Lea DeLaria has already proved that she can do it all, but she's proving it again. Through Saturday, the sassy singer-actress-comedian will be showing off her jazz chops at Birdland. Next February, she'll be showing off her acting chops when she takes on the difficult role of Winnie in Samuel Beckett's Happy Days in the Worth Street Theater's co-production with Classic Stage Company. Downtown favorite David Greenspan -- who, as we reported last week, is one of this year's OBIE judges -- will star opposite DeLaria in the play, which will be directed by Jeff Cohen.
TRY, TRY AGAIN
Fortunately, the dismal failure of Prymate hasn't scared its talented stars away from the stage. Two-time Tony winner James Naughton will star as former West German chancellor Willy Brandt in the American premiere of Michael Frayn's Democracy, which begins performances at the Brooks Atkinson on November 2. The much-anticipated drama will also star Richard Thomas, Robert Prosky, Michael Cumptsy, Terry Beaver, John Dossett, Julian Gamble, John Christopher Jones, Richard Masur, and Lee Wilkof...André De Shields is headlining a revival of the legal drama Inherit The Wind -- yes, another play about a monkey! -- at the Cape Playhouse through August 14...and Heather Tom will star in Moonchild, a new play about the early career of Scientology founder L. Ron Hubbard, at the Access Theater, beginning August 14 in the New York International Fringe Festival.

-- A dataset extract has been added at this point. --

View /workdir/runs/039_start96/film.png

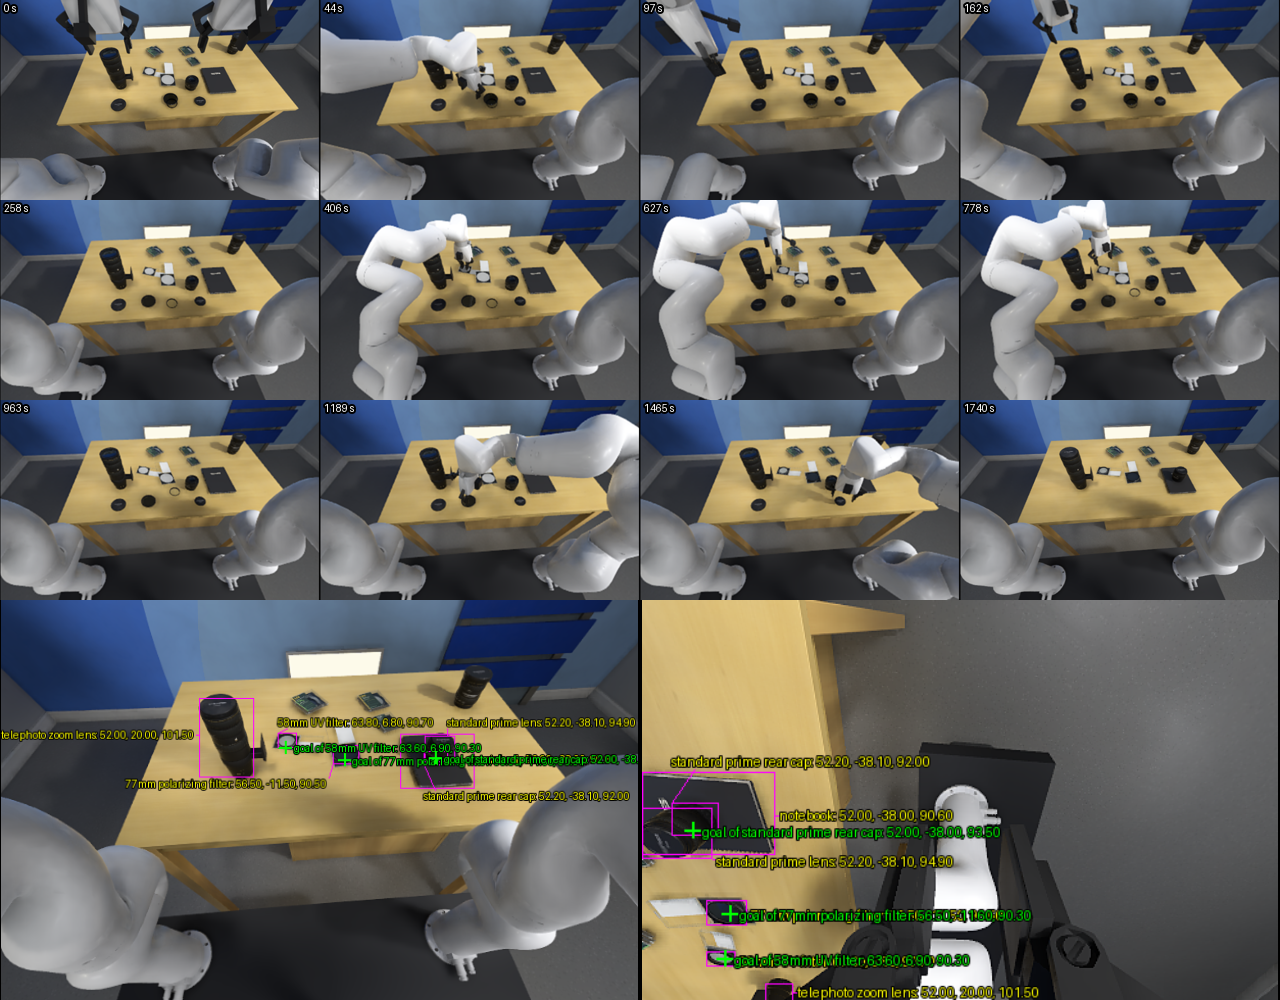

According to theatrical superstition, you can't say the word "Macbeth" in a theater. This doesn't mean, however, you can't put on the Scottish Play tomorrow and tomorrow and tomorrow. Right now, the critically adored Classical Theater of Harlem is offering a production that stars OBIE winner Ty Jones. Beginning August 31, Washington D.C.'s Shakespeare Theatre will tackle the tale of the Thane with former Lion King star Patrick Page (the husband of current Chicago leading lady Paige Davis) and film actress Kelly McGillis in the leads. In January, London's Almeida Theater takes its turn at bat, with the extraordinary Simon Russell Beale and Emma Fielding as the murderous married couple.
What Broadway replacement may have the producers of his show feeling that he's more trouble than he's worth? Not only have they had to keep paying the actor whom he took the role from, but now the replacement has told them that he won't perform during the week of the Republican Convention due to his staunch Democratic politics.